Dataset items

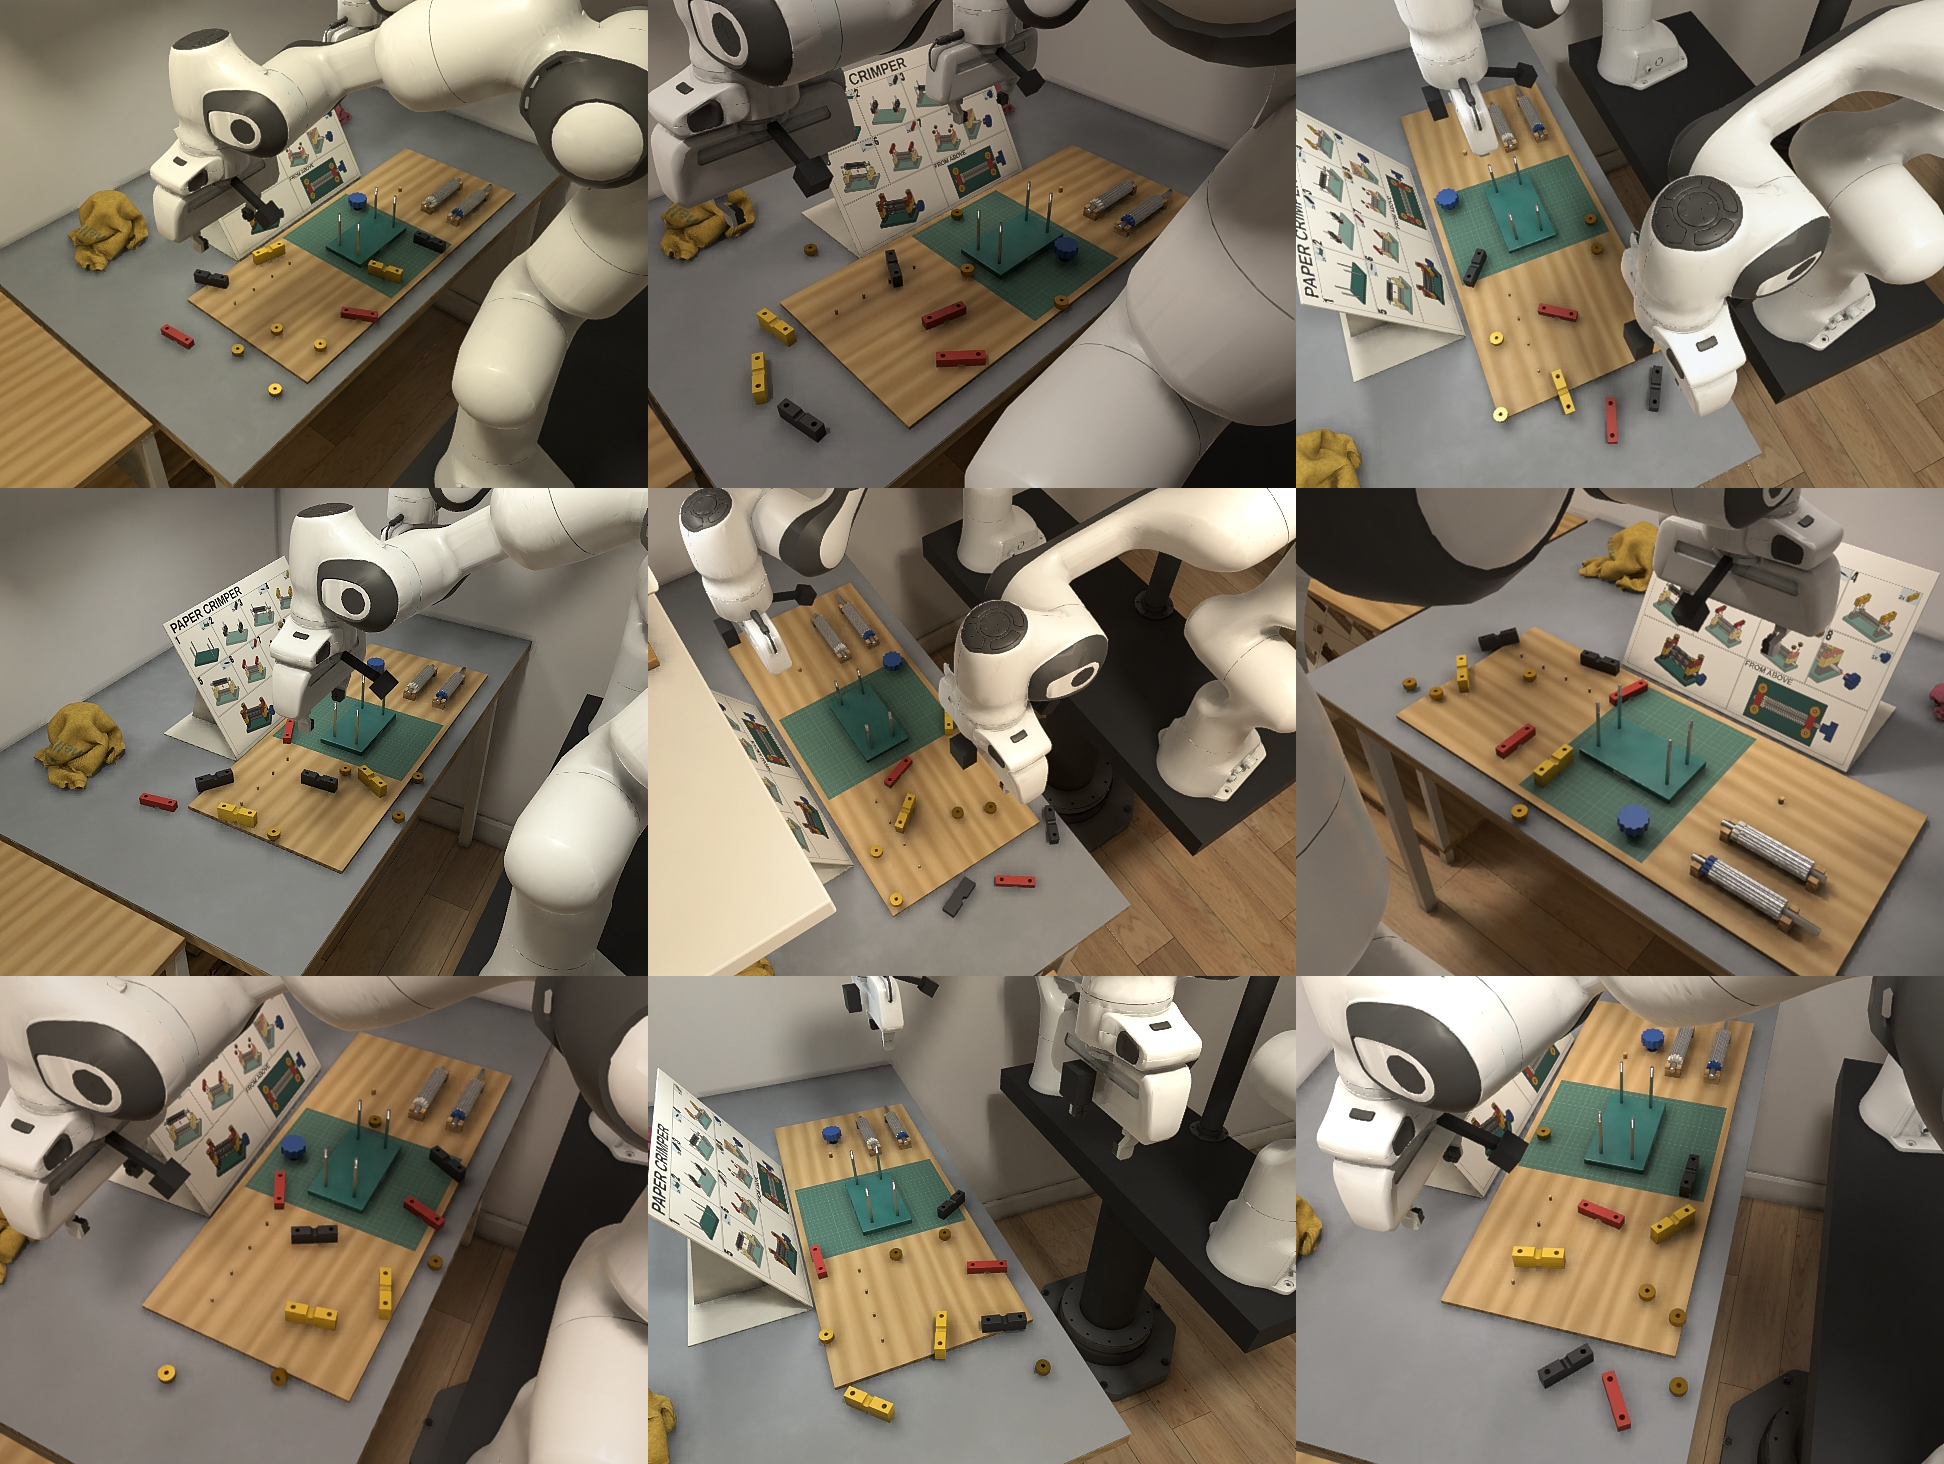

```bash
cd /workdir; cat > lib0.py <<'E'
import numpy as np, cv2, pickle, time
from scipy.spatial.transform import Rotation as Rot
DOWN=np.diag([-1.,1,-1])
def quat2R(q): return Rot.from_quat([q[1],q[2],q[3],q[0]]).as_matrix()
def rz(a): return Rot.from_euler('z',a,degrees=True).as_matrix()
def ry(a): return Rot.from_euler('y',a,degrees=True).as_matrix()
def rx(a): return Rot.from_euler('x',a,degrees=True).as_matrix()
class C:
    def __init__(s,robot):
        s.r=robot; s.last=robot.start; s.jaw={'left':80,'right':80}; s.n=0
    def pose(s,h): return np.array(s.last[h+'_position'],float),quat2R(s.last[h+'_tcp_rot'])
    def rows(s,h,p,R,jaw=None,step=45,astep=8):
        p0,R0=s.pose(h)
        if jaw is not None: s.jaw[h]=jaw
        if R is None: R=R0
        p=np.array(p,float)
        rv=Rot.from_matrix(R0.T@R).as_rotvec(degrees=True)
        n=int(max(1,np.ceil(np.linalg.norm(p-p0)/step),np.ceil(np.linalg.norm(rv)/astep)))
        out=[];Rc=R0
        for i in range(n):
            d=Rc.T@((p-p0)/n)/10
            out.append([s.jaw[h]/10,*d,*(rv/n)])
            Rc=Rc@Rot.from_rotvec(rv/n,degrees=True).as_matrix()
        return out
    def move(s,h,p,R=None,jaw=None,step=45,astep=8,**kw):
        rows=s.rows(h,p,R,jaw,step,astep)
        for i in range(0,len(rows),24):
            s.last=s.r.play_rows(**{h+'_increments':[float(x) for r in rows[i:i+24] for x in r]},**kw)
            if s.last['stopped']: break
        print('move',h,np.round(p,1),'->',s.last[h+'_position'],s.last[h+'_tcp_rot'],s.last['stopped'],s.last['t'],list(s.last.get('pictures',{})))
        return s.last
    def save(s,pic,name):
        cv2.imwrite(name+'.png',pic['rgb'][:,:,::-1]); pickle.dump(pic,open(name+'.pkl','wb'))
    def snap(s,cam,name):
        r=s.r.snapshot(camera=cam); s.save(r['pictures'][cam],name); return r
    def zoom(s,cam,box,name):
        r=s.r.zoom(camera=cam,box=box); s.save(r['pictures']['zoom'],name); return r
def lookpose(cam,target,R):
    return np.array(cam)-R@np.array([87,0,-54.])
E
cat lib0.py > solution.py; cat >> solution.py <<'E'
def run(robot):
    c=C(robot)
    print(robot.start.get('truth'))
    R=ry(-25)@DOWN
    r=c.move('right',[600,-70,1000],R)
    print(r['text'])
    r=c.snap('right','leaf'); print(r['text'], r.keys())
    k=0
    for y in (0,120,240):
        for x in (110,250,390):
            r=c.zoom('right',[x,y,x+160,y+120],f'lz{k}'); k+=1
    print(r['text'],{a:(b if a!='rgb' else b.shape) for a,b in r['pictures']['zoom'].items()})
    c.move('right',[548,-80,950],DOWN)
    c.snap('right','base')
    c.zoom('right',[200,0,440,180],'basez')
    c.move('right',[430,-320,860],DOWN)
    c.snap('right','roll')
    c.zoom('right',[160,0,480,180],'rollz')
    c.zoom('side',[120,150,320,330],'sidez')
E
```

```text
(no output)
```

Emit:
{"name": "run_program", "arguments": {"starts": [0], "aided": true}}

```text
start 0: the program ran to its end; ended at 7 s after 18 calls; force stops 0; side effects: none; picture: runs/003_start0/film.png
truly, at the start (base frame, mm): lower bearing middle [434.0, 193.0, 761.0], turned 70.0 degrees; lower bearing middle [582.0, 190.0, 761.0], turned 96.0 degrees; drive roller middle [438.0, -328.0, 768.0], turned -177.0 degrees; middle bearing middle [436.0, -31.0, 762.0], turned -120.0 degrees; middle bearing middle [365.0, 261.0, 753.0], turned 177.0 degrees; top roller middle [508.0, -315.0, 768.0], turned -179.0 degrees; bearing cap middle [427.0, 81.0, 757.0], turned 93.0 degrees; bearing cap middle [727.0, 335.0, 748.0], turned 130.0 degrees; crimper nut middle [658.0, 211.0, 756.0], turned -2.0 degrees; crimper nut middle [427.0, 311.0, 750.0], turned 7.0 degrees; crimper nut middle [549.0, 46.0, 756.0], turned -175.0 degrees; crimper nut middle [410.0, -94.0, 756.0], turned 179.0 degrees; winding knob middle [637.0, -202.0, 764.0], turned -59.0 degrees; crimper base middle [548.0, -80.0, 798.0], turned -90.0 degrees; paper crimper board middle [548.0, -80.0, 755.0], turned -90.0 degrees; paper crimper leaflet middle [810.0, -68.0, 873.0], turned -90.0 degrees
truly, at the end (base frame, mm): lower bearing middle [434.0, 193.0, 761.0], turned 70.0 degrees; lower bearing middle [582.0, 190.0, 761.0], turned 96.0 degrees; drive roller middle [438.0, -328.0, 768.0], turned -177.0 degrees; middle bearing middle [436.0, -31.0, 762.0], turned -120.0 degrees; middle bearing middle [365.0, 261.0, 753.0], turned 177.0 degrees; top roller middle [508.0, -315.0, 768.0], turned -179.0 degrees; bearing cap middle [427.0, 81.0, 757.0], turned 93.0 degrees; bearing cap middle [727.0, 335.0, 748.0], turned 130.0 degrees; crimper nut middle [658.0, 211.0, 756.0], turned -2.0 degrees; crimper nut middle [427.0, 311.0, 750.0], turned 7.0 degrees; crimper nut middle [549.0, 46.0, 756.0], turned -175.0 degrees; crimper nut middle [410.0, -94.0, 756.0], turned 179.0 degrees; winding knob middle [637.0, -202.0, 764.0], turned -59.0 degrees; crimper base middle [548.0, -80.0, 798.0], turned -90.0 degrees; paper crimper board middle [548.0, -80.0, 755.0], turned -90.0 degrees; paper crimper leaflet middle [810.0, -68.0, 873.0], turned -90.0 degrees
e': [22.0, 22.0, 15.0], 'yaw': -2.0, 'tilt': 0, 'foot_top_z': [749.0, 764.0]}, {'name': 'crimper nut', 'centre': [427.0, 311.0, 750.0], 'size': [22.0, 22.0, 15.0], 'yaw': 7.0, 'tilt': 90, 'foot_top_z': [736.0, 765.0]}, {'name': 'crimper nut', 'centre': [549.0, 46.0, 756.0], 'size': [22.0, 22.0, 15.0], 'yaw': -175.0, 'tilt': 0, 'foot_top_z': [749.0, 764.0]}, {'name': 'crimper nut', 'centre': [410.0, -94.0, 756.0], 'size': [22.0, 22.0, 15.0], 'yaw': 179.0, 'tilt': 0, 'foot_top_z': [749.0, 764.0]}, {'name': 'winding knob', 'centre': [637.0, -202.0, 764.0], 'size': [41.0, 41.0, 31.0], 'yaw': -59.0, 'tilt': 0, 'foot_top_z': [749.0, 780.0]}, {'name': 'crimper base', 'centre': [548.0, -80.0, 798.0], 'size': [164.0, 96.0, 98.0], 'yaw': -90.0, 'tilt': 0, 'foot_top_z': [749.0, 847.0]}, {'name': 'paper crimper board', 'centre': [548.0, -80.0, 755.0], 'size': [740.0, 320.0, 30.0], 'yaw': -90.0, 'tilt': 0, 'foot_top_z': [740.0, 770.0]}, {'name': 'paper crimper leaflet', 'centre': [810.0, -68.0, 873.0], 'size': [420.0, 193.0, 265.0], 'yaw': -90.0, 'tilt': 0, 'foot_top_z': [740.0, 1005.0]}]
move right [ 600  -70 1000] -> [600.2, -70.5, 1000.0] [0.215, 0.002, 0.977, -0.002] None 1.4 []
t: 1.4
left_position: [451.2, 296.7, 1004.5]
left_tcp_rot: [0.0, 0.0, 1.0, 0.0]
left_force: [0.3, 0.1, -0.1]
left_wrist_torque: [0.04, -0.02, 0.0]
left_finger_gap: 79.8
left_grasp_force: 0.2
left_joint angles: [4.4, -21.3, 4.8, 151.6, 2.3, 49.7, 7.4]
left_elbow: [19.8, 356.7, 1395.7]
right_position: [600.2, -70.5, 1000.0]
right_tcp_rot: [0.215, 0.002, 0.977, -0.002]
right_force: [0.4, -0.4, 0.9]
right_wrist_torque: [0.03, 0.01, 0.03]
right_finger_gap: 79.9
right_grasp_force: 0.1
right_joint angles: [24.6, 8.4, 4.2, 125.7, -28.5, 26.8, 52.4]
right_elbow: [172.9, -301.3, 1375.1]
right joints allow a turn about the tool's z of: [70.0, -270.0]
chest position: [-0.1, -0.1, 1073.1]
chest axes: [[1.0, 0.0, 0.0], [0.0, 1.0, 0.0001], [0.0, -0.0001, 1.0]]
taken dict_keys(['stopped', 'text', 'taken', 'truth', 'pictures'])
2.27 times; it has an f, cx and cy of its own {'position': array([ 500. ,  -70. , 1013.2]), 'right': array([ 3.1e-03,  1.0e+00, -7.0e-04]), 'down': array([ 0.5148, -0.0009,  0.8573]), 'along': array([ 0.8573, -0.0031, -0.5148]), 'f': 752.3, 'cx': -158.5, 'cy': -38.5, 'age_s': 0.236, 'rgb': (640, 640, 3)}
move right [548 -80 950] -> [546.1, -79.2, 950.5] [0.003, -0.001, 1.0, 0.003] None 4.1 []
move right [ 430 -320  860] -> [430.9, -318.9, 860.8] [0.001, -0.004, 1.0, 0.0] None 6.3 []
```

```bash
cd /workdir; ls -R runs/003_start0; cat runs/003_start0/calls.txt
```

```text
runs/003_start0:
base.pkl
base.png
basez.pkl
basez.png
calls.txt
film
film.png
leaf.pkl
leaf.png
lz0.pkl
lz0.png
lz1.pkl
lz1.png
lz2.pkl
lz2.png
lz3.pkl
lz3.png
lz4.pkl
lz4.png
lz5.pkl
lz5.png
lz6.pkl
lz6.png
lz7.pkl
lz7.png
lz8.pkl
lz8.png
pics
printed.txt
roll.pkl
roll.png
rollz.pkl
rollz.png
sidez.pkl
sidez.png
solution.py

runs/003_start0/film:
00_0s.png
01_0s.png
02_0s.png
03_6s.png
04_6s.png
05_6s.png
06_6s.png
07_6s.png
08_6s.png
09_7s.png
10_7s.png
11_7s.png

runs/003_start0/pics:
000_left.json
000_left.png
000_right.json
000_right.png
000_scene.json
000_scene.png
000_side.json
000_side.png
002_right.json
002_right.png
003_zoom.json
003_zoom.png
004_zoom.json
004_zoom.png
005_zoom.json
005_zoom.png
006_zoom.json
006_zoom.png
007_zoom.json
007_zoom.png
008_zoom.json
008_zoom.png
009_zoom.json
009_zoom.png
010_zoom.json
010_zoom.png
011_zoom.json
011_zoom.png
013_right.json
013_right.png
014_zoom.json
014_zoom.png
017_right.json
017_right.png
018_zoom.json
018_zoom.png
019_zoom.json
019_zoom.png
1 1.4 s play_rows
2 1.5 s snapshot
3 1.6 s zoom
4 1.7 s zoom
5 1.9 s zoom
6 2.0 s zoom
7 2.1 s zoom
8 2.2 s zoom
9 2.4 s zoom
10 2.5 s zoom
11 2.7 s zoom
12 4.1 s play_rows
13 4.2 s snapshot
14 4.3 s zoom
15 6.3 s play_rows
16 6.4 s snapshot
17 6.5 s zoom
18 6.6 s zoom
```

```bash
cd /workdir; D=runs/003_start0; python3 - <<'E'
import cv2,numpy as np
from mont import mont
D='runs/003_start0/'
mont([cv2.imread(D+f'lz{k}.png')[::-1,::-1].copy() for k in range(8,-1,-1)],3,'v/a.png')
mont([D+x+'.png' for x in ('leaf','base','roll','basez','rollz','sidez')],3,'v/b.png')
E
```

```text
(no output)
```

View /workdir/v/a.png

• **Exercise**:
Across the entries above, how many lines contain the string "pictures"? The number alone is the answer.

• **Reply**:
5